Lawyer faces jail over scam to avoid £23,000 in rail fares
Unmasked, City high-flier who dodged £43,000 in rail fares (then paid up in 3 days)
AN INTERNATIONAL lawyer faces ruin after admitting dodging more than £23,000 in rail fares.
Dr Peter Barnett, 43, was told he could be jailed after police discovered he spent more than two and a half years cheating the system.
He gave himself up after being caught by a ticket inspector travelling from his home in an Oxfordshire market town to London’s Marylebone station.
Investigators discovered the Oxford graduate and Rhodes scholar regularly pretended to have travelled from Wembley instead to save himself huge sums.
The Australian-born lawyer was cautioned for an identical offence in 2010 but continued to break the law, despite his prestigious reputation as the founder of an African children’s charity and director of leading think-tank, the Legatum Institute Foundation, aimed at ‘promoting prosperity’.
On Friday, he pleaded guilty at Westminster Magistrates’ Court to six counts of fraud by false representation, carrying a maximum penalty of ten years in jail. The deception places him among the ranks of Britain’s biggest fare dodgers. Fund manager Jonathan Burrows was banned from working in the City last year after avoiding £43,000 in train fares from his home in Stonegate, East Sussex.

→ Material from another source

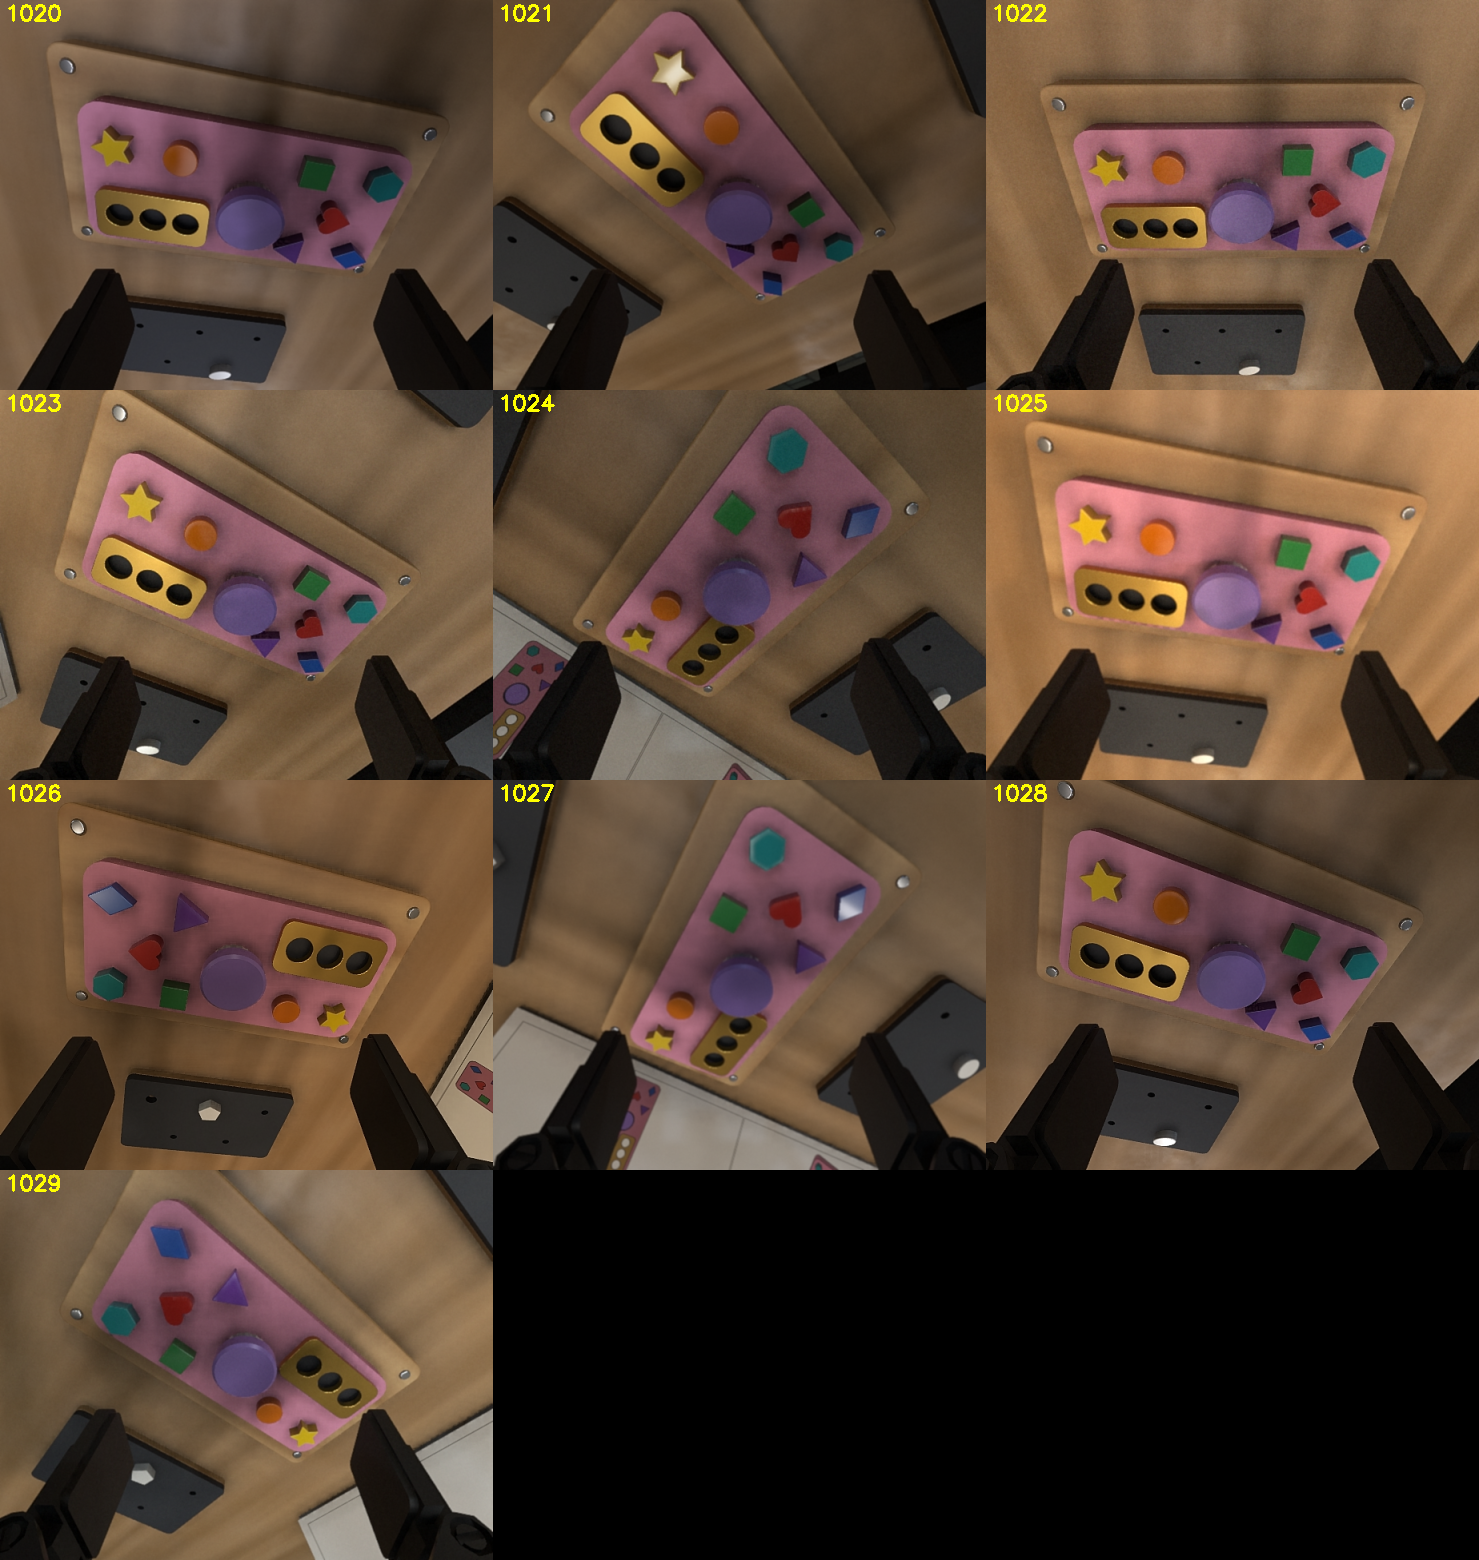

The scam began to unravel for Barnett when he was stopped by a ticket inspector at Marylebone last November. He claimed to have travelled from Wembley, in North West London, instead of Thame, Oxfordshire, where he and his wife live in a £550,000 five-bedroom detached home.
Barnett was sent to the excess fares window but another member of staff became suspicious and decided to contact his supervisor.
When he turned his back Barnett ran away, but was apparently overcome with guilt and confessed the next day. An investigation was carried out by British Transport Police, which found that the lawyer had dodged fares since April 2012.
It is understood that he did so by boarding a train at Haddenham and Thame Parkway without a ticket. He then got off at Marylebone, tapping out with an Oyster card. Because there was no start point to his journey, the automated system charged him the maximum Transport for London fare, which is currently £7.60. But this is still far less than the £19.80 price of a single peak time journey from his home. It was the same ruse employed by Burrows, who was caught out when his train company realised he had not bought a season ticket since 2008. Barnett’s train operator, Chiltern Railways, claims he now owes them more than £23,000, which he has agreed to pay back.
On Friday, prosecutor Zahid Hussain told the court: ‘Clearly, the distance between Wembley and Marylebone, where he was work- ing, is far less than to his true home of Oxfordshire, and as such he has gained financially.
‘The financial loss to Chiltern Railways because of his fraudulent conduct is in excess of £23,000.’ He said Barnett had also ‘altered a photocard to avoid detection’, adding: ‘It was planned. It was premeditated.’
Barnett is the author of a book on international law and worked for a major London law firm before becoming a senior figure at Gerson Lehrman Group, an investment fund consultancy.
He blamed ‘family problems’ for his behaviour and his lawyer said he showed ‘genuine remorse’. Saul Herman, defending, said the loss to the railway company was ‘much closer on my calculation to £7,500’ and asked for the figure to be reviewed.
But he said his client was in a position to pay back all the cash, saying ‘a means form has been completed which shows compensation can be paid in the full amount’.
Barnett was released on unconditional bail while a further assessment of how much he owes is made. He will be sentenced next month.